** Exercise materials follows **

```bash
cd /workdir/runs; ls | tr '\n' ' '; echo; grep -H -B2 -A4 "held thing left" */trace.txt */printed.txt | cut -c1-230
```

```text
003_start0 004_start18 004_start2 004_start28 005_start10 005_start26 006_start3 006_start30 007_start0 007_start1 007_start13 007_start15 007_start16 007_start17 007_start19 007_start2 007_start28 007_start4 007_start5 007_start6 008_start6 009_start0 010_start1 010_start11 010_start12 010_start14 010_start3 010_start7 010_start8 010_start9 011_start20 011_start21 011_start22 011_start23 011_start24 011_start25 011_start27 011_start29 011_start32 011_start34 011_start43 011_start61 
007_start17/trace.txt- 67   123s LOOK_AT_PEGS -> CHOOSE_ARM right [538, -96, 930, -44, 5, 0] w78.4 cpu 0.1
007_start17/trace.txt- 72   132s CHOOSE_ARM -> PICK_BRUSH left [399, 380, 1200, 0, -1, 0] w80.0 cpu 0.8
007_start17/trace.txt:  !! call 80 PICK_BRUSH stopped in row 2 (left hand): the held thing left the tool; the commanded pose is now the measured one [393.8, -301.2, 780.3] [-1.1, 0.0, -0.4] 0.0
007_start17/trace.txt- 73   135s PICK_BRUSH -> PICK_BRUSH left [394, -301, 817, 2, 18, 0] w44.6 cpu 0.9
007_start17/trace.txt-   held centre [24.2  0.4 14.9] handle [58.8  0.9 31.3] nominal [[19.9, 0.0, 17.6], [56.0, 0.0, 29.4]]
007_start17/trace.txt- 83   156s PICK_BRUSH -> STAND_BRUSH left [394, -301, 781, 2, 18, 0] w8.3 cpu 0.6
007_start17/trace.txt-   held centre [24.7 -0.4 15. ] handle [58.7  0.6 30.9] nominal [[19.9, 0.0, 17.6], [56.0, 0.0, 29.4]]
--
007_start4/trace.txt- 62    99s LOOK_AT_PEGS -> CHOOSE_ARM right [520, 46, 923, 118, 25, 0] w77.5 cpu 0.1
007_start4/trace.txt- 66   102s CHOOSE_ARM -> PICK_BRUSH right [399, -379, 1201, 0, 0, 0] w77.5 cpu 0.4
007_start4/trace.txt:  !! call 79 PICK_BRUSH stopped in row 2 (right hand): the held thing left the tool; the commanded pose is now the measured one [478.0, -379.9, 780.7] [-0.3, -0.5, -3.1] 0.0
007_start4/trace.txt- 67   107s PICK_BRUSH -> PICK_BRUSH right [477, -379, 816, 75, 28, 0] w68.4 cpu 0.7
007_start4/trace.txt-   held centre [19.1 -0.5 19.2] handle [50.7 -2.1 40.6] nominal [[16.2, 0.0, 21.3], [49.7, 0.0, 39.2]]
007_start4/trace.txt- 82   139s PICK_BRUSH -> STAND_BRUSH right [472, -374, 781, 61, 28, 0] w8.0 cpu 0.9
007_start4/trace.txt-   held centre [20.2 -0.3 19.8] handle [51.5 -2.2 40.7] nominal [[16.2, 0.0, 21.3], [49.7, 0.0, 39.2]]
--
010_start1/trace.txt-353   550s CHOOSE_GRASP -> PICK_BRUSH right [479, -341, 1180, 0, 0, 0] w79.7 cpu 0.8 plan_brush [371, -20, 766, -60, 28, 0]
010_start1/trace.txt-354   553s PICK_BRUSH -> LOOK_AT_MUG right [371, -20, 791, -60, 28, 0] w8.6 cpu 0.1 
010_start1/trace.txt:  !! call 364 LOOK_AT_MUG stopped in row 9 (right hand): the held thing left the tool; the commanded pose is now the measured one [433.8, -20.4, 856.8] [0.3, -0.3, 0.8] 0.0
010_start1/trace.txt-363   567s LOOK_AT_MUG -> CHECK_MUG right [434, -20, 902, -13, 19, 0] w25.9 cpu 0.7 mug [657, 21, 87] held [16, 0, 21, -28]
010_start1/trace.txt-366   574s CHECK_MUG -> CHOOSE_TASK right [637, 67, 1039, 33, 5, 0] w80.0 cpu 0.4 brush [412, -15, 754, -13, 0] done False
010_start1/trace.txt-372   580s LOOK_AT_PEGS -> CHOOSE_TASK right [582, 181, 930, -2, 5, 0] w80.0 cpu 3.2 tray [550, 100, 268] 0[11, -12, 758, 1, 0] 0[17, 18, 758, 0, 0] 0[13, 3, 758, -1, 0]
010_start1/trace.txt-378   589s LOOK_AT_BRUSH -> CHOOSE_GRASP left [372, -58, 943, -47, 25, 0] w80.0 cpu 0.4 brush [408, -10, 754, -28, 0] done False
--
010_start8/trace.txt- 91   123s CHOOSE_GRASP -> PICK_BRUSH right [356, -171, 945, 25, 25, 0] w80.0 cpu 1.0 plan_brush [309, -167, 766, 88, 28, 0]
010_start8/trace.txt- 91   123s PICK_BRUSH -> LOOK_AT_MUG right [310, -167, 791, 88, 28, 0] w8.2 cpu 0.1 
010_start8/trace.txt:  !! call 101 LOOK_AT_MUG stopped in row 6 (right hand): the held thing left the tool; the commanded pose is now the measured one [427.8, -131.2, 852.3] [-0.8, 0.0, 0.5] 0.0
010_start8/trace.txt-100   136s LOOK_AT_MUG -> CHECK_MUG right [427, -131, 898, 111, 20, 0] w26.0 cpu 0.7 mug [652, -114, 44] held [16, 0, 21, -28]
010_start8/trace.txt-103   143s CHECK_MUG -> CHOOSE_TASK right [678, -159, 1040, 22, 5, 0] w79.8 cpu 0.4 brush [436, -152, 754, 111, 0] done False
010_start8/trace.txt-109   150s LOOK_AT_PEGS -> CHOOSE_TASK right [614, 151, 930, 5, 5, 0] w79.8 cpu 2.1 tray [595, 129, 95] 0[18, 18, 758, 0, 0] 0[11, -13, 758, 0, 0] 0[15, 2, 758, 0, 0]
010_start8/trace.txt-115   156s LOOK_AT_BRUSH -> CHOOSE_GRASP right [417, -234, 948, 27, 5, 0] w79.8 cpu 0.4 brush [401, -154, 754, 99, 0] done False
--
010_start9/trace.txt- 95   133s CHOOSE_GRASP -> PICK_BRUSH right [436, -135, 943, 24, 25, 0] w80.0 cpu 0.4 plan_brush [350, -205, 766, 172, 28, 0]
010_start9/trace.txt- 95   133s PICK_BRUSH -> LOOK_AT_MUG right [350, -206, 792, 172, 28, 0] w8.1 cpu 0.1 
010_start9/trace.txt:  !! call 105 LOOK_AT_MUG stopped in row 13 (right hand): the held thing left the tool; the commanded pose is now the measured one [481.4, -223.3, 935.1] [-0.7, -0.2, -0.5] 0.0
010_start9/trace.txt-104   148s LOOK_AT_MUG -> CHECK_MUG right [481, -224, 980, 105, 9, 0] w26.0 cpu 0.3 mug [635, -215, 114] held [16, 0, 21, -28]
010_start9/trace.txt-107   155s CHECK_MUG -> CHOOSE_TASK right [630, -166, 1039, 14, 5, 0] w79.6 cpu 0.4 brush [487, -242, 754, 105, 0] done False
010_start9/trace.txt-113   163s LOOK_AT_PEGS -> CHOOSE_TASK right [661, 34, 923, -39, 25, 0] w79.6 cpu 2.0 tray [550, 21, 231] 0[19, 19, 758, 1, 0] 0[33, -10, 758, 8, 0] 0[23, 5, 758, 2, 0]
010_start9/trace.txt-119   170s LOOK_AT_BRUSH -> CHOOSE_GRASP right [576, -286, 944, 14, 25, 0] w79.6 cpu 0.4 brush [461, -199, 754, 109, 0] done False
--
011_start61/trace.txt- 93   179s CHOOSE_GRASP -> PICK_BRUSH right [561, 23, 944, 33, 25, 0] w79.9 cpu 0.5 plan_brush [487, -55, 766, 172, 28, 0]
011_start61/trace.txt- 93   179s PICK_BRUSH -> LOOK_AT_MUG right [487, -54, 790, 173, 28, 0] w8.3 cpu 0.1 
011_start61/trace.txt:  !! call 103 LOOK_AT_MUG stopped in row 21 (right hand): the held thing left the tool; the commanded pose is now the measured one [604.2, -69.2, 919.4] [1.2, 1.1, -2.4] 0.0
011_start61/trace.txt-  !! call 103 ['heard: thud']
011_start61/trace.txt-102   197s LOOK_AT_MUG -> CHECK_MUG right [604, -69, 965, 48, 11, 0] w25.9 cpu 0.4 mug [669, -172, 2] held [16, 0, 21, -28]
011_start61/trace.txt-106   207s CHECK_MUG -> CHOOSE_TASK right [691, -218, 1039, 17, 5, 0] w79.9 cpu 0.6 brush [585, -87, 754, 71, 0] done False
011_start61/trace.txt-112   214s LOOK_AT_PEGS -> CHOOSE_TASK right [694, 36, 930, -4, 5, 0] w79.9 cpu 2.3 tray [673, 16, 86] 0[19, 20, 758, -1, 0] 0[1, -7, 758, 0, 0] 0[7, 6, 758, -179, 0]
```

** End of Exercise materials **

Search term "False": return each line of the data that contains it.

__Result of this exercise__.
010_start1/trace.txt-366   574s CHECK_MUG -> CHOOSE_TASK right [637, 67, 1039, 33, 5, 0] w80.0 cpu 0.4 brush [412, -15, 754, -13, 0] done False
010_start1/trace.txt-378   589s LOOK_AT_BRUSH -> CHOOSE_GRASP left [372, -58, 943, -47, 25, 0] w80.0 cpu 0.4 brush [408, -10, 754, -28, 0] done False
010_start8/trace.txt-103   143s CHECK_MUG -> CHOOSE_TASK right [678, -159, 1040, 22, 5, 0] w79.8 cpu 0.4 brush [436, -152, 754, 111, 0] done False
010_start8/trace.txt-115   156s LOOK_AT_BRUSH -> CHOOSE_GRASP right [417, -234, 948, 27, 5, 0] w79.8 cpu 0.4 brush [401, -154, 754, 99, 0] done False
010_start9/trace.txt-107   155s CHECK_MUG -> CHOOSE_TASK right [630, -166, 1039, 14, 5, 0] w79.6 cpu 0.4 brush [487, -242, 754, 105, 0] done False
010_start9/trace.txt-119   170s LOOK_AT_BRUSH -> CHOOSE_GRASP right [576, -286, 944, 14, 25, 0] w79.6 cpu 0.4 brush [461, -199, 754, 109, 0] done False
011_start61/trace.txt-106   207s CHECK_MUG -> CHOOSE_TASK right [691, -218, 1039, 17, 5, 0] w79.9 cpu 0.6 brush [585, -87, 754, 71, 0] done False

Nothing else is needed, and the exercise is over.